Certes la notion même de changement d’usage soumis à autorisation, reste, au titre de l’article L. 631-7 du code de la construction, le passage d’un usage d’habitation à un autre usage, même si le code du tourisme autorise les maires à instaurer un régime d’autorisation pour des changements entre d’autres usage que l’habitation et les meublés de tourisme (L 324-1-1 IV bis C tourisme). Les conditions de délivrance des autorisations de changement d’usage demeurent également très proches, sauf la possibilité, pour les meublés de tourisme, d’autorisations temporaires qui peuvent être délivrées en nombre limité (Article L 631-7-1 A du CCH).  En revanche quatre innovations importantes doivent être notées.

Tout d’abord, le moment d’appréciation de l’usage d’origine qui était fixé, auparavant, au 1er janvier 1970 s’étend, aujourd’hui, sur une double période, l’une, fixe, du 1er janvier 1970 au 31 décembre 1976, l’autre, glissante, puisqu’elle concerne les 30 dernières années. Au lieu de devoir démontrer qu’un bien était à usage d’habitation au 1er janvier 1970, il suffira désormais de prouver qu’il l’a été à n’importe quel moment au cours de ces 13505 jours (hors années bissextiles) que représentent ces deux périodes. La preuve de l’absence d’habitation devient donc beaucoup plus difficile.

La deuxième nouveauté tient à ce que la loi précise, expressément, que le permis de construire de changement de destination ne peut désormais être considéré comme entraînant changement d’usage que s’il est accompagné d’une autorisation de changement d’usage. Tel n’était pas le cas auparavant, ce qui permettait à la pratique de considérer, souvent, que l’obtention d’un permis entrainant changement de destination modifiait également l’usage du bien. Cette nouvelle contrainte pose la question de son application dans le temps. La faire rétroagir fragiliserait la situation juridique, et donc la valorisation, de nombreux immeubles de bureaux qui pourraient se retrouver, au titre de leur usage, immeubles d’habitation. Mais, dans la mesure où est en cause l’une des conditions d’application de la sanction que constitue l’amende civile prévue par le texte, sa rétroactivité pourrait être considérée comme contraire aux principes constitutionnel d’application de la loi dans le temps des règles relatives aux sanctions.

La troisième innovation concerne la soumission de l'obtention de l'autorisation préalable en vue d'une mise en location de meublés de tourisme à la présentation d’un diagnostic de performance énergétique, dont le niveau, doit être compris entre les classes A et E ou, à compter du 1er janvier 2034, entre les classes A et D (article L 631-10).
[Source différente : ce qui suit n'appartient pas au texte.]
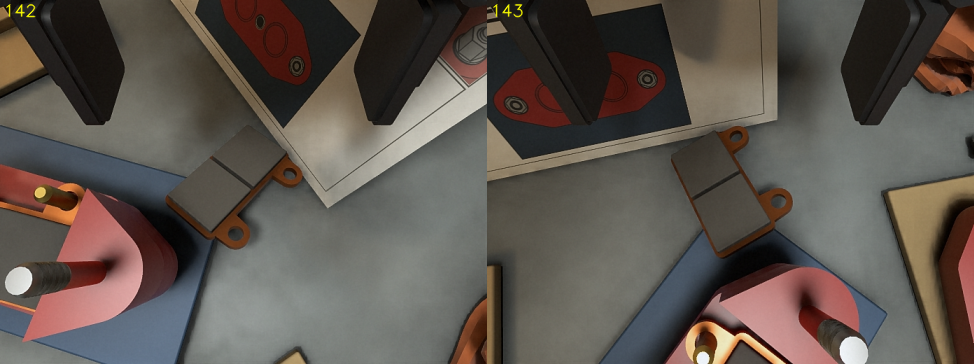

Elle vise à éviter que des logements trop énergivores ne quittent le secteur du logement traditionnel pour rejoindre celui des meublés de tourisme.

Enfin, la loi permet, au regard du nouvel article L  151-14-1 du code de l’urbanisme, de délimiter, par la procédure de modification simplifiée, dans les zones urbaines ou à urbaniser, des secteurs dans lesquels toutes les constructions nouvelles de logements sont à usage exclusif de résidence principale. Dans ces zones, les nouveaux immeubles construits, réservés exclusivement à l’habitation principale, ne pourront donc être utilisés comme meublés de tourisme et cela sous peine de remise à leur usage sous astreinte ( art L 481-4) et nullité du bail  (art 7h de la loi 89-462 du 6 juillet 1989).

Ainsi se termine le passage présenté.